Konrad Adenauer wäre sicher glücklich, würde er das heutige Europa kennen. Schließlich hat er bereits 1957 mit seiner Unterschrift unter die Römischen Verträge miteingefädelt, dass die Zollschranken und damit die Zollbinnengrenzen europaweit fallen. Adenauer, Walter Hallstein, der erste Vorsitzende der Kommission der europäischen Wirtschaftsgemeinschaft (EWG), und der damalige französische Außenminister Robert Schuman wollten die Jahrhunderte alte Feindschaft zwischen Deutschland und Frankreich beenden. Das Vorhaben ließ sich am besten verwirklichen, waren die Väter der Römischen Verträge überzeugt, wenn man sich wirtschaftlich zusammenschlösse.

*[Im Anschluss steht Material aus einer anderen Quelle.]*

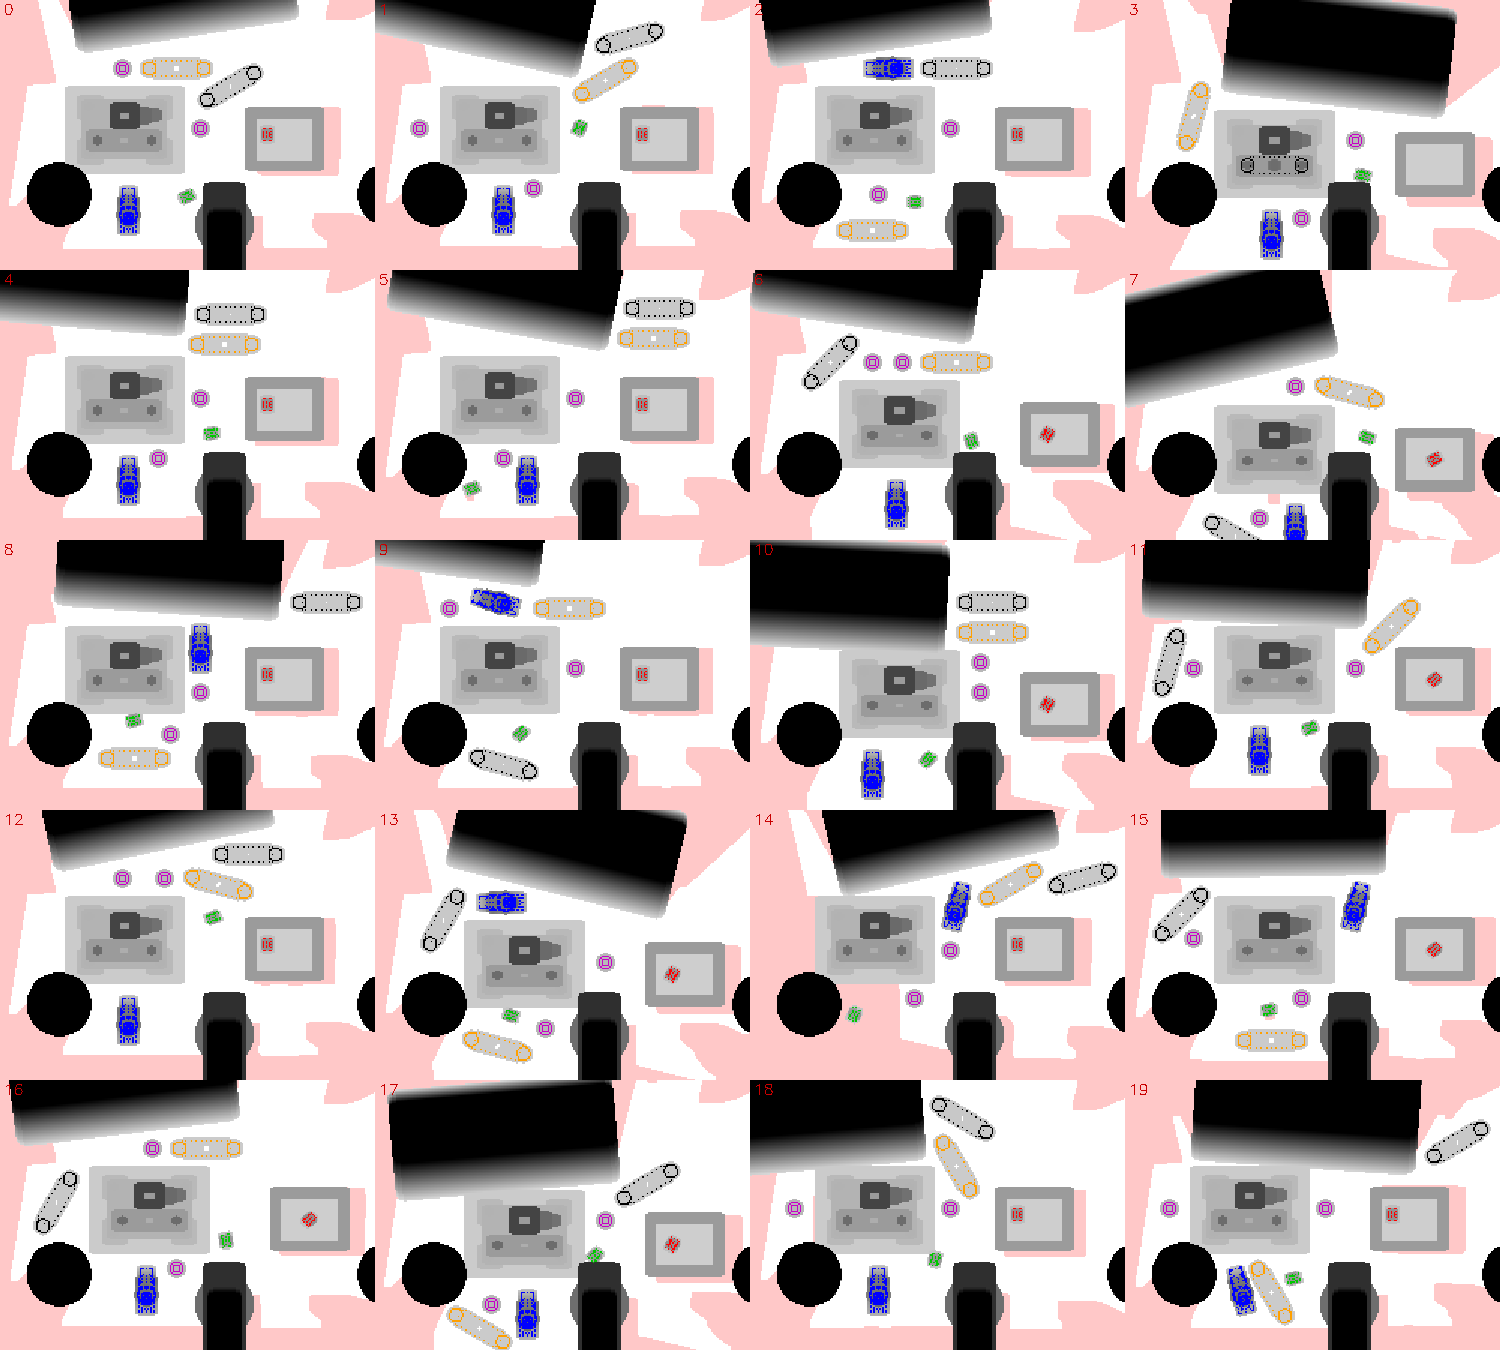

Die Zolleinnahmen machen heute zehn Prozent des EU-Haushalts aus

"Sie haben festgelegt, dass die Zölle binnen zehn Jahren auf null gesetzt werden sollten", erläutert Kurt Cremer, Zolloberamtsrat a. D. aus Aachen. Ab 1968 gab es mit der Zollunion einen einheitlichen Handelsraum, in dem die Waren frei verkehrten  und die Einfuhren aus Drittstaaten nach einem einheitlichen System besteuert wurden. Die Zolleinnahmen der Mitgliedsstaaten machen heute rund zehn Prozent des EU-Haushalts aus, ein Viertel davon kommt aus Deutschland. Die europäischen Zöllner fertigen jährlich Warenmengen von mehr als zwei Milliarden Tonnen ab. Das sind fast 20 Prozent des gesamten Welthandels.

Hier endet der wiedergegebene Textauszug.